WASHINGTON (Reuters) - Two key leaders of the U.S. Senate Banking Committee have agreed to scrap a limit on the number of reverse annuity mortgages that a federal insurance program may underwrite, sources familiar with the discussions said Monday.
The mortgages, known as RAMs, are popular among older Americans because they allow them to draw income against the value of their property without having to leave their homes.
Existing rules for the Federal Housing Administration program cap the number of RAM loans at 275,000. But that would be eliminated under a compromise hatched in recent days between Christopher Dodd, chairman of the banking panel, and Sen. Richard Shelby, the panel’s top Republican.
The RAM mortgage cap was also eliminated in a version of the bill passed by the House of Representatives financial services panel, meaning it will likely be scrapped in the final version of the bill.
The House is scheduled to vote on FHA reform Tuesday and the Senate Banking committee on Wednesday.
In other elements of the compromise, FHA borrowers will have to offer a downpayment of at least 1.5 percent of the home value, and the loan limit will be equal to that imposed on Fannie Mae FNM.N and Freddie Mac FRE.N, which is currently $417,000, sources familiar with the negotiations said.
Today, FHA borrowers must offer 3 percent cash to quality for a loan so the new language would cut that requirement in half. Also, loans that exceed $362,000 are not FHA eligible under existing rules, which has effectively eliminated the program along the East and West Coasts.
In an official statement of policy released Monday, the White House said it would oppose any effort to lift the loan limit above the level Fannie and Freddie must abide.

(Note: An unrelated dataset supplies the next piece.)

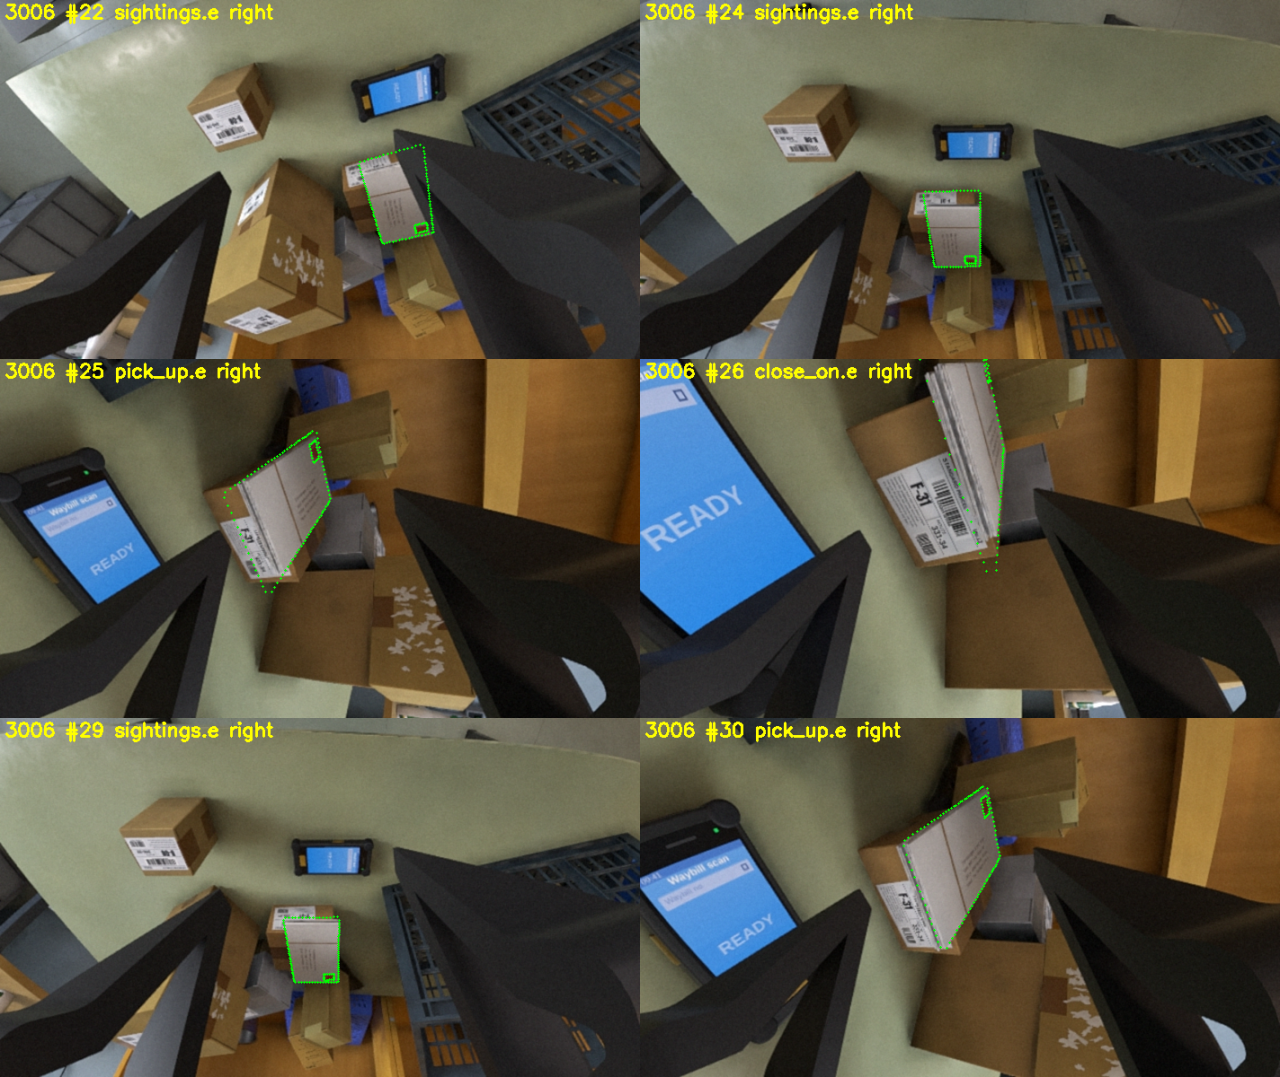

Still, several lawmakers have expressed support for just such a move.
Sen. Charles Schumer, the New York Democrat and member of the Senate Banking Committee, could float an amendment Wednesday that raises the loan limits and Rep. Barney Frank, chairman of the House Financial Services Committee, has said he will try to lift the FHA loan limit as high as $500,000 and give officials the power to raise the limit in times of severe market disruption when the bill is taken up tomorrow.
The FHA, which was set up in 1934 during the Depression and helps borrowers win favorable loan terms by guaranteeing mortgage payments to lenders, has traditionally been a resource for first-time homebuyers with low incomes.
But during the recent housing boom, many such borrowers turned to the easy loan terms of subprime mortgages.
The FHA share of new mortgages slipped from 9.1 percent to just 1.8 percent between 1996 and the end of 2006, according to industry publication Inside Mortgage Finance. Financial markets have been shaken in recent weeks as the number of failing mortgages, particularly subprime loans, has climbed.
About 200,000 troubled borrowers could win new mortgage terms if the FHA were modernized, according to the Department of Housing and Urban Development. Even without a new law, 80,000 troubled borrowers could save their homes in 2008 despite having missed some mortgage payments under a loosening of FHA rules announced by President George W. Bush late last month.
If reform measures pass both chambers, lawmakers will hammer out a compromise version of the bill to send to Bush for enactment.